One of my favorite moments of the recent conference held by the College of Agricultural Banking and the Centre for Micro Finance was Chetna Sinha’s description of her experience on how to effectively offer savings to microfinance clients. Sinha is the founder of Mann Deshi Mahila Sahakari Bank, an MFI located in Maharashtra that focuses on providing a wealth of services to their poor women clients. Mann Deshi is not a Non Banking Financial Company (NBFC) or NGO, but an actual registered cooperative bank, so like the more famous Gujarat based SEWA Bank, Mann Deshi is legally allowed to offer savings to their clients.
Sinha explained that many of her clients were unenthusiastic about saving if that meant having to go to a bank to make a deposit. The first reason why women might not want to take the time to go to a bank is intuitive. Going to a bank may represent a high transaction cost, both in the time it takes to get to the bank and the cost of the transport to get there. The second reason surprised me. Sinha believes that poor women do not want to be seen going to the bank to make a deposit because members of the community might see this and then seek her out for money.

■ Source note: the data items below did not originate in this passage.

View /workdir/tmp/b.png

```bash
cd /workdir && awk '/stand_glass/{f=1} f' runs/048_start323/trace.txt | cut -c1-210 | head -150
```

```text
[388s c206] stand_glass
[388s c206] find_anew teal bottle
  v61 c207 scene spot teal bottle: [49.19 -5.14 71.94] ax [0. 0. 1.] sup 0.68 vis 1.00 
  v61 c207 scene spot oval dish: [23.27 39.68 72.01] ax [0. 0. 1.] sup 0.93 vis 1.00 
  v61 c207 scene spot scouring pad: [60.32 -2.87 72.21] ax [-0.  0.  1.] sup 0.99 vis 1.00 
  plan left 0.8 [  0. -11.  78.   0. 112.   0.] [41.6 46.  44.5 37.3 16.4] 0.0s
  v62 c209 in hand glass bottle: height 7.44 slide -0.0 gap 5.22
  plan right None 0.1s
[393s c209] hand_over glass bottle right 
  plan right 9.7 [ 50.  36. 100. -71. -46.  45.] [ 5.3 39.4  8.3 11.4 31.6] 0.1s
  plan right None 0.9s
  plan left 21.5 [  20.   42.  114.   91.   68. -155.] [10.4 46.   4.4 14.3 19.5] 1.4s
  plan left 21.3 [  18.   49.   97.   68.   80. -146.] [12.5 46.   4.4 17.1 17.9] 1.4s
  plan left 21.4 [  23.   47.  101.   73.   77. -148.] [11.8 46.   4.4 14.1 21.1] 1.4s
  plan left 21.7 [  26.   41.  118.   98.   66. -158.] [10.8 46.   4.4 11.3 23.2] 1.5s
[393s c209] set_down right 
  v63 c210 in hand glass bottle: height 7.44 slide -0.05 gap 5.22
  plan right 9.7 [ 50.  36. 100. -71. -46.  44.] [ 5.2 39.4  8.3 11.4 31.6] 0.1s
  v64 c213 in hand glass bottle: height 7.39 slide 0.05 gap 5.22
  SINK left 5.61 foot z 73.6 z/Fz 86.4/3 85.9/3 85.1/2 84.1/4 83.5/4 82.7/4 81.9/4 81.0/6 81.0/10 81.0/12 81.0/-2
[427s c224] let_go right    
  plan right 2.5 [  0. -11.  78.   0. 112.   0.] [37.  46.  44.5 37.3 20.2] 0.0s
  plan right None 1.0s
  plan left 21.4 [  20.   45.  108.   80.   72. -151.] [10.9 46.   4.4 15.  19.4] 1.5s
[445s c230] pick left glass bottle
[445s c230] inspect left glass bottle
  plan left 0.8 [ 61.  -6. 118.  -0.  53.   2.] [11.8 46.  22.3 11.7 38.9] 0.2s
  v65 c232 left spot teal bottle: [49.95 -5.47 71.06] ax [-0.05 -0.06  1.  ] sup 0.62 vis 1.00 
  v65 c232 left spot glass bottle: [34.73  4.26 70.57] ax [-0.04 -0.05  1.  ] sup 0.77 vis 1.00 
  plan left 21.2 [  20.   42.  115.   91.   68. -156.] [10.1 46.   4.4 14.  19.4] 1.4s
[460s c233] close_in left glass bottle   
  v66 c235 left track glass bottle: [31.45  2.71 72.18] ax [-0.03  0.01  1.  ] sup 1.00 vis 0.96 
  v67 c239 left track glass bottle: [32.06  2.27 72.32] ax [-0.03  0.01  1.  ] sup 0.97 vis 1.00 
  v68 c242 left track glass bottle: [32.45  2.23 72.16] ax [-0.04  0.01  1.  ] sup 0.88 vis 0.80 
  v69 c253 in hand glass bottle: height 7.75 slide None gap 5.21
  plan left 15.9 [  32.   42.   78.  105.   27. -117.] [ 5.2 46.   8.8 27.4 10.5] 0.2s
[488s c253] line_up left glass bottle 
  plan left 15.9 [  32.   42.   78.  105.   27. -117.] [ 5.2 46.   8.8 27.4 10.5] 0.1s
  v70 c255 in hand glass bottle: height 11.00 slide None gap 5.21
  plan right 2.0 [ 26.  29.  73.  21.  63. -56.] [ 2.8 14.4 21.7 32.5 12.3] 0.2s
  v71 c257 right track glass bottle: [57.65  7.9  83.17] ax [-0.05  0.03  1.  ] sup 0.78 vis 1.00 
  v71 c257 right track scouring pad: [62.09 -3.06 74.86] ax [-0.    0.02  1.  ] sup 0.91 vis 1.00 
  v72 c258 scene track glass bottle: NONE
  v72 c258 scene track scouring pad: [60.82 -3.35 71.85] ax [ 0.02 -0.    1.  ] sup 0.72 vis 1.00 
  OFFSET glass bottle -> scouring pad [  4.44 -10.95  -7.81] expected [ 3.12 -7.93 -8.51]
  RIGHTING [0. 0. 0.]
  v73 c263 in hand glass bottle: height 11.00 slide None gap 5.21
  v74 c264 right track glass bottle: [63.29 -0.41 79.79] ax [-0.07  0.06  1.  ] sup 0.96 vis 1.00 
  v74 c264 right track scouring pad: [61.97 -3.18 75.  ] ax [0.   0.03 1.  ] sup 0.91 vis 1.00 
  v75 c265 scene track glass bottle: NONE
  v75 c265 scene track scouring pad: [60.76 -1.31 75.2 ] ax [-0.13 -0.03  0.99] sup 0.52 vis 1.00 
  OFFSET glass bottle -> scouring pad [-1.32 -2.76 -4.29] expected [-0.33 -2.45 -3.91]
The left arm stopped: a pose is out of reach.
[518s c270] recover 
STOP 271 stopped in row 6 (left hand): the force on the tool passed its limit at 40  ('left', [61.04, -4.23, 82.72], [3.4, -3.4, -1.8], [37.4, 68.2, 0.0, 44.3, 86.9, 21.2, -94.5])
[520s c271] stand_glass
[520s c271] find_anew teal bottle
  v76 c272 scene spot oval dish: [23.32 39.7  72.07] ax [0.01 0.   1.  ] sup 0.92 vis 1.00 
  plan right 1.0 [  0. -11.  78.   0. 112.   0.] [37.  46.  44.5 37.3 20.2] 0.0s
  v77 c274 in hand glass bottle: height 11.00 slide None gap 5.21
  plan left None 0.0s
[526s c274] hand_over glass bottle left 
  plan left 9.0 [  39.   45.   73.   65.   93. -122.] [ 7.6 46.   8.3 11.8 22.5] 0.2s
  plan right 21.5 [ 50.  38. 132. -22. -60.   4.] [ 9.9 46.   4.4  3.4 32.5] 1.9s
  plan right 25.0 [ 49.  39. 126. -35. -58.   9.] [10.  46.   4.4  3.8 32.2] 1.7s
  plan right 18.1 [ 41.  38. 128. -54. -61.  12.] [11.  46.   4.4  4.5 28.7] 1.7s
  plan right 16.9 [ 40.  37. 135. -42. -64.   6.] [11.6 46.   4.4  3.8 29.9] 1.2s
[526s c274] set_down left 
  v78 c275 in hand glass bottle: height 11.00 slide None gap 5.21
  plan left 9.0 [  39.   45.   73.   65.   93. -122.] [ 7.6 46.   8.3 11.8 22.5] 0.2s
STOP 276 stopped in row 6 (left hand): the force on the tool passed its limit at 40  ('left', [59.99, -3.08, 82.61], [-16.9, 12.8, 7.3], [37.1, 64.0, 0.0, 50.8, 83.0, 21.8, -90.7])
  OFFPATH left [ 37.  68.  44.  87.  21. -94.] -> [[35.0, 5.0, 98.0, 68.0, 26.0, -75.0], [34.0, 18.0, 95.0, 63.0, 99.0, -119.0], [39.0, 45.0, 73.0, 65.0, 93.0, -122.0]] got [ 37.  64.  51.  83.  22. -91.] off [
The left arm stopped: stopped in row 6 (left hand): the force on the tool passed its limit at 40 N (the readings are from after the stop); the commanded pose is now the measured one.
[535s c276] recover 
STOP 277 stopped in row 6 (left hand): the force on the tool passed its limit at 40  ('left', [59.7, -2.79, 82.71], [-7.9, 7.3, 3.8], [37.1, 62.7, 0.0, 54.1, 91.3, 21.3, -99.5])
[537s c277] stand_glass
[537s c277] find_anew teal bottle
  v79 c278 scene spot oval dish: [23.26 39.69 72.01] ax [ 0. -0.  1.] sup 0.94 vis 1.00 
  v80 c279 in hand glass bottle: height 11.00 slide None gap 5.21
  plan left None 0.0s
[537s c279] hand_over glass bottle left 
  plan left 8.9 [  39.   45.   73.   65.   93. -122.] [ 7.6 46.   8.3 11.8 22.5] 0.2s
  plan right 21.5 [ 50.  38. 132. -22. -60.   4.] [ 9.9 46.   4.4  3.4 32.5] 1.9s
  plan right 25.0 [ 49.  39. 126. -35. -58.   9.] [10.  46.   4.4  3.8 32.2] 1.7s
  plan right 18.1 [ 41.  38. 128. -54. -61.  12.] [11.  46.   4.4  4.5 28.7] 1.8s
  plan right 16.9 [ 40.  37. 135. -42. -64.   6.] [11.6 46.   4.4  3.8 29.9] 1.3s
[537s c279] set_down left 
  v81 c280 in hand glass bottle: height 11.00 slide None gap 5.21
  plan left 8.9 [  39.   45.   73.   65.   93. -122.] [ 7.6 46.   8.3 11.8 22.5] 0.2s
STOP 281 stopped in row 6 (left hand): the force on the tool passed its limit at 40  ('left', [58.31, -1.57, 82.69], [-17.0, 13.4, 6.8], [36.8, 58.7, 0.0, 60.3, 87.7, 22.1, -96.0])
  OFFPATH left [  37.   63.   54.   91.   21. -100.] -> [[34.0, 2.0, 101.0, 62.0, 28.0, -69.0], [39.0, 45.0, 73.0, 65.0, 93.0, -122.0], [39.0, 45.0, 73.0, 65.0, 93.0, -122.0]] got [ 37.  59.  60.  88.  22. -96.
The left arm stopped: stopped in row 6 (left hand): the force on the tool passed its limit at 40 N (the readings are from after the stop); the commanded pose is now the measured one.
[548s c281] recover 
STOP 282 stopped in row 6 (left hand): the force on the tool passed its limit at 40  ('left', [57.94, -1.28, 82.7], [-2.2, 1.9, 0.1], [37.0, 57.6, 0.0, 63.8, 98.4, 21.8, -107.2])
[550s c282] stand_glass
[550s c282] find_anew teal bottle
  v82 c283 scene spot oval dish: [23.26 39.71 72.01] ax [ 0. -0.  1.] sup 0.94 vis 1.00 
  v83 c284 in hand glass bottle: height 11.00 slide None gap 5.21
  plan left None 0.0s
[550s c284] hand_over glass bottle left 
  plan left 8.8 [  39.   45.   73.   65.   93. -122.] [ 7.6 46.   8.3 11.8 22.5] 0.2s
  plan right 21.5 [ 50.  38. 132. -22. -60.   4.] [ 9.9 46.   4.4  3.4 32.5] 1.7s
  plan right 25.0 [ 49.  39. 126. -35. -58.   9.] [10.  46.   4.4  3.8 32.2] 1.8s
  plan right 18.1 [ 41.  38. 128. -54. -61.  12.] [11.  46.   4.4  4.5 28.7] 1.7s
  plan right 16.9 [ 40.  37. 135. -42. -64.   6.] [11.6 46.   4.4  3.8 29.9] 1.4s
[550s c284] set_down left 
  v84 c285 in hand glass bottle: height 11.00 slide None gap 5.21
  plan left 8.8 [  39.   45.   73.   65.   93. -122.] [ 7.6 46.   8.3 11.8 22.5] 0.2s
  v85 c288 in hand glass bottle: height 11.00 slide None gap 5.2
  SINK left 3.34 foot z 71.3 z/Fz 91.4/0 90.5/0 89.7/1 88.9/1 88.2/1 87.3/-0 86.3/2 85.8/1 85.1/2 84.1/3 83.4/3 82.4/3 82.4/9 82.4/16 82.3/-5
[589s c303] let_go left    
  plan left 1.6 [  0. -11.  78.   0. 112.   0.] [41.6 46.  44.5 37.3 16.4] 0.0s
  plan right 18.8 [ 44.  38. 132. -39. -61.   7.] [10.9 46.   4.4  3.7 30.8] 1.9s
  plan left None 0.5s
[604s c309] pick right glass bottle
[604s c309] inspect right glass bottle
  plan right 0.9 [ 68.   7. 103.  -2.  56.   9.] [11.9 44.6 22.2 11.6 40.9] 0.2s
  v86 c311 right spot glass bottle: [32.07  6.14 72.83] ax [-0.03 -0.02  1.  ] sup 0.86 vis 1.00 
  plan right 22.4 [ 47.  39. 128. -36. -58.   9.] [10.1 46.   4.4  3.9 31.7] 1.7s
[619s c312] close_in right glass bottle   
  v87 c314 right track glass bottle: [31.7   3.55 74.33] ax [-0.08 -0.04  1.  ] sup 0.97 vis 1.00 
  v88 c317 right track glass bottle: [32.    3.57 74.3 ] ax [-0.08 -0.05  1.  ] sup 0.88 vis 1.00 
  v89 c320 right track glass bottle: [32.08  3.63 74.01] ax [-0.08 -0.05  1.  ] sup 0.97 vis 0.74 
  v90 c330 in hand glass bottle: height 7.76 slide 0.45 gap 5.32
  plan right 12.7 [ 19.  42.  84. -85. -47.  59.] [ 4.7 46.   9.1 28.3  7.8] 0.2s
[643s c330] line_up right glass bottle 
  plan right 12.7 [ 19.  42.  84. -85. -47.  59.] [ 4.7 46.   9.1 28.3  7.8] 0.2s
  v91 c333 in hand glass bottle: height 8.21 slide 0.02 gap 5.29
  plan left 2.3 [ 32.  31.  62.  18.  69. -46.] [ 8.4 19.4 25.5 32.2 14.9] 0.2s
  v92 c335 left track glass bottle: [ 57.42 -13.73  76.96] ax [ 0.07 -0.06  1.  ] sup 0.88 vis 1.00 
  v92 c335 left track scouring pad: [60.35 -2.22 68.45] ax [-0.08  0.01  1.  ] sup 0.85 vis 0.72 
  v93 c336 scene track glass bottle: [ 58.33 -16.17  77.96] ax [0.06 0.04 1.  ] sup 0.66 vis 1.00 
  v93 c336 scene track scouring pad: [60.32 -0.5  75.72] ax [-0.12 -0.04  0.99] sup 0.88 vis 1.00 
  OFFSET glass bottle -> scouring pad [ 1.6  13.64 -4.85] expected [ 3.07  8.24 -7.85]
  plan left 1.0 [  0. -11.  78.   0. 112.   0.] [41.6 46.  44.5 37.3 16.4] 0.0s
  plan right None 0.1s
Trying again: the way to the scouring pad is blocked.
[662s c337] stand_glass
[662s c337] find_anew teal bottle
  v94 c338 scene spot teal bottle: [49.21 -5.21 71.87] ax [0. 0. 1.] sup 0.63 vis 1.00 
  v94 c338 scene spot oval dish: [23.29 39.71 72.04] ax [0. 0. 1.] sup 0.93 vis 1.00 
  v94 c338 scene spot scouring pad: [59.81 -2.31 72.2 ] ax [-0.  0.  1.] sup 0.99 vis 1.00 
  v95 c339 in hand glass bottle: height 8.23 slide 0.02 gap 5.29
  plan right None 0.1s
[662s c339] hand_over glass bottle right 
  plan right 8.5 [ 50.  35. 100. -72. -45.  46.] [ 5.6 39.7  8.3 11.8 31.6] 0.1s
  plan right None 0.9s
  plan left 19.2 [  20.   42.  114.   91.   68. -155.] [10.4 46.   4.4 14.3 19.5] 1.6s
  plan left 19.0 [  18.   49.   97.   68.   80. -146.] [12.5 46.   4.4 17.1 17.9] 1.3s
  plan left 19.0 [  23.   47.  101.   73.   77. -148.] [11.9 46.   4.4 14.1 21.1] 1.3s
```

Worst case scenario, this member of her community might be her husband who wants to use the money for scurrilous purposes.*
This same argument holds true even more strongly for saving in an SHG. Quite reasonably, a large portion of poor women who want to save, may not want to make the amount public. SHGs may work well for small weekly savings payments, but surely not as well when a member’s family receives a large windfall and does not want to tell the world.
Sinha’s answer is that you must go door to door and collect savings in a structure that fits the clients needs. Generally this is structured as a commitment device, where the Mann Deshi member agrees to deposit a certain amount daily, monthly or weekly, but Sinha made it clear that the bank would be flexible if the client chose to make a larger payment into their account. But this means the transaction costs of mobilizing savings is assumed by the bank. This is probably generally a net gain for society as the bank may be able to have a collection officer spend the day attending to a number of clients, but it does make sustainability, much less profitability, tough on the bank. Sinha mentioned several times during her speech how difficult it has been to offer savings in a way that was sustainable for her organization and attractive for clients. Another reminder that nothing is as easy for MFIs as disbursing and collecting loans!
*Men are always getting an unfair rap in microfinance, and I want to apologize to all of my fellow sex for propagating this.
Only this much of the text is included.